悪魔な義理弟《ボディーガード》~ヤンキー校最凶犬男子の独占欲が強過ぎる~
「おい、おっさん」
そして、公演終了後。
最後の客が部屋から出て行ったのを見計らって、俺達は会場内に乗り込んだ。
「なんだ君達は?ここは学生が来るような場所じゃないぞ」
制服姿の俺達を見た途端、急に険しい顔付きになった後頭部ハゲのおっさんは、怪訝な目を向けて警戒心を露わにしてきた。
「あんた本物の催眠術師なんだろ。ちょっと術をかけて欲しい人がいるんだけど、俺達に付き合ってくんね?」
それから、回りくどいことは嫌いなので単刀直入に切り込んだら、いつの間にか背後に立っていた黒いスーツ姿のガタイがいい男に、突然首根っこを掴まれた。
「おいおい、困るんだよ。
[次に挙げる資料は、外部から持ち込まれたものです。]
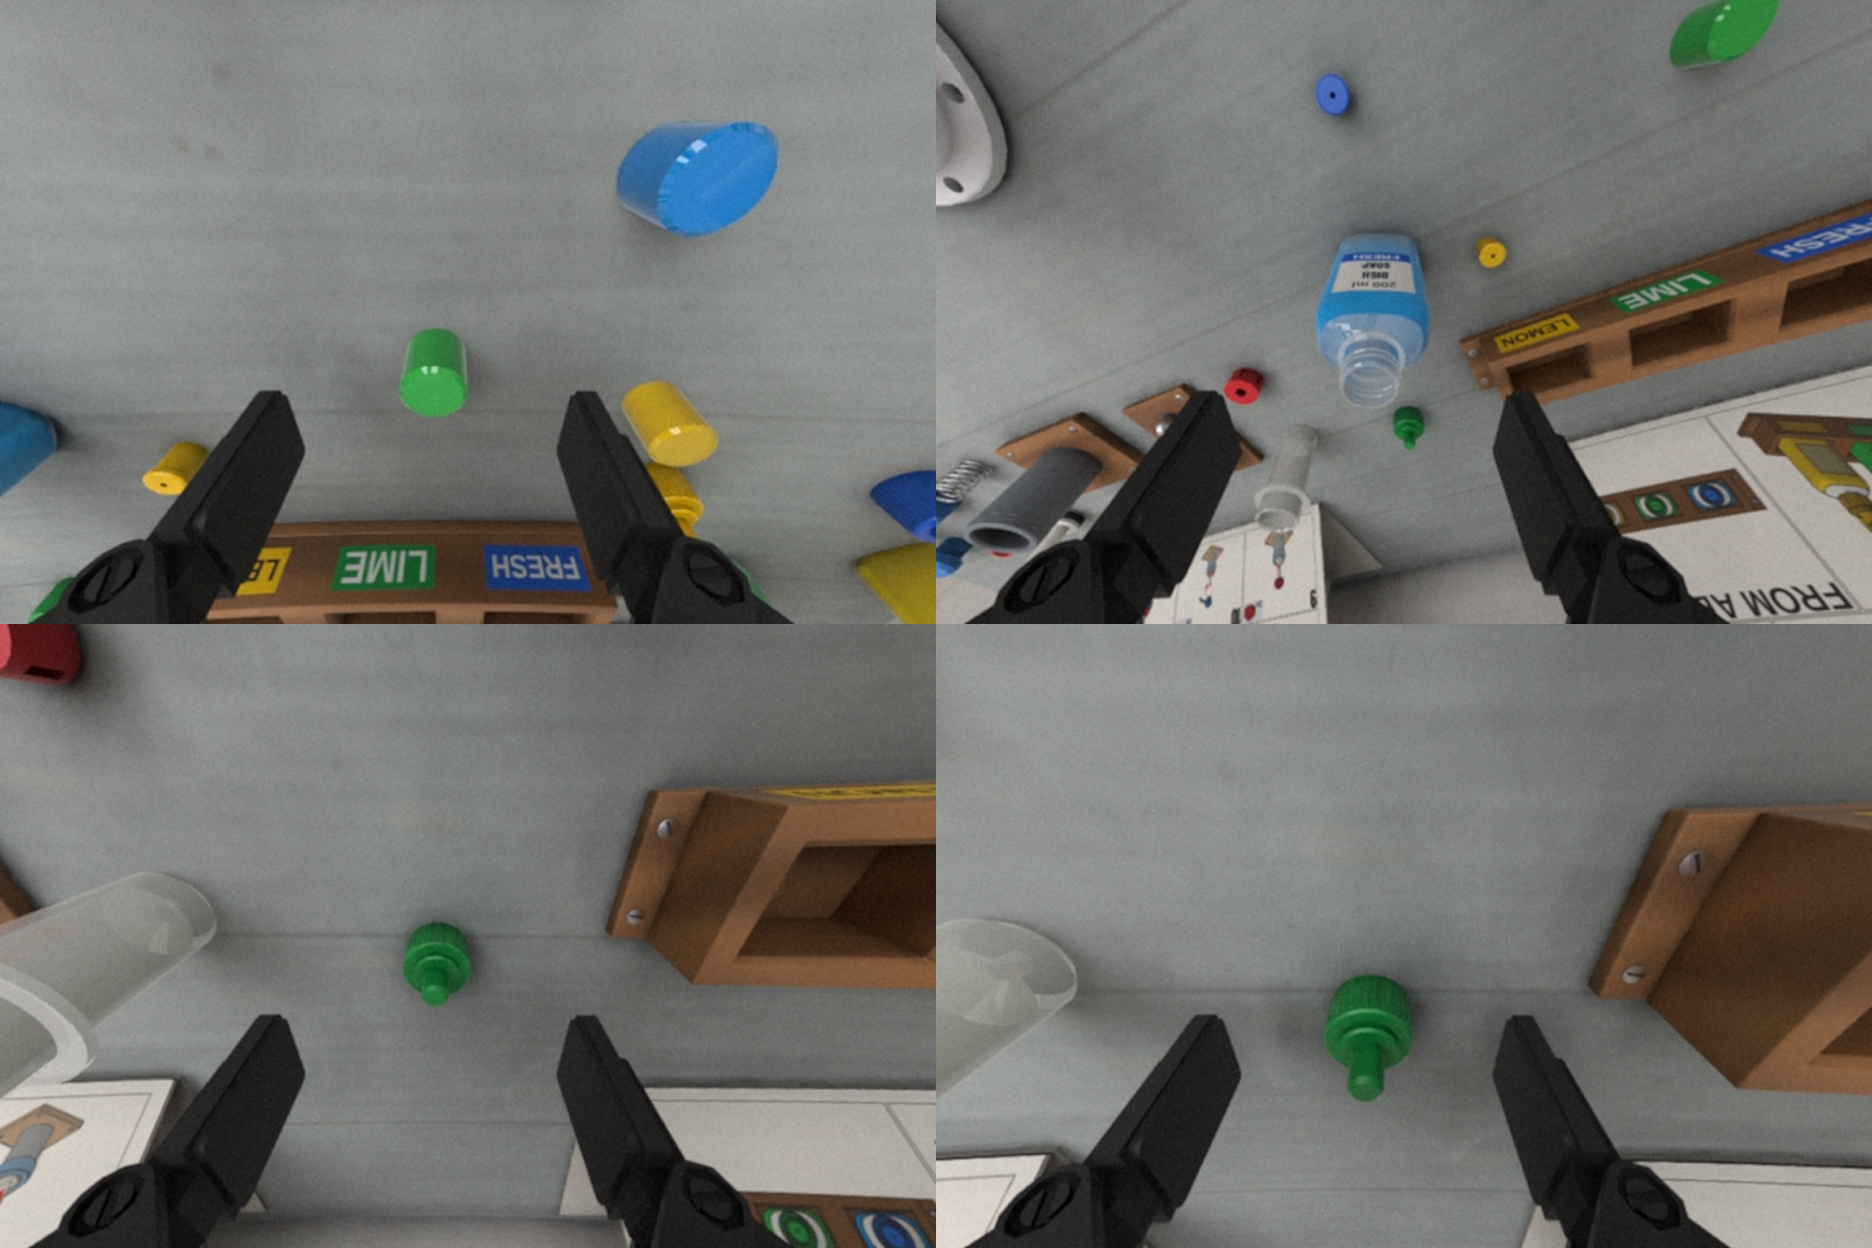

ここはガキの遊び場じゃねえんだ。おじさん達は忙しいからさっさとお家に帰りな」
そう言って、部屋の外に追い出されそうになった手前。
俺は首元を掴む男の手首を握ると、そのまま力任せに背負い投げをした。
男は背中を床に強く打ち付け、短い悲鳴が上がったと同時に、こいつの胸元を勢いよく踏み付ける。
「なあ、あんたらここで荒稼ぎしてんだろ?だから、いいじゃねえかよ。学生の頼みを一つや二つ聞いてくれても」
そして、痛みに悶えるスーツ姿の男がなんだか滑稽に見えて、俺はポケットに手を突っ込みながら踏み付ける足に力を込めた。
「……な、なんだこいつ。全然ビクともしねえ……」
どうやら、こっちの話は一切聞くつもりはないようで。
スーツ姿の男は何とか俺の足をどかそうと尚も抵抗してくるので、諦めて靴の踵で急所を強く蹴り付けたら、一瞬にして気絶してしまった。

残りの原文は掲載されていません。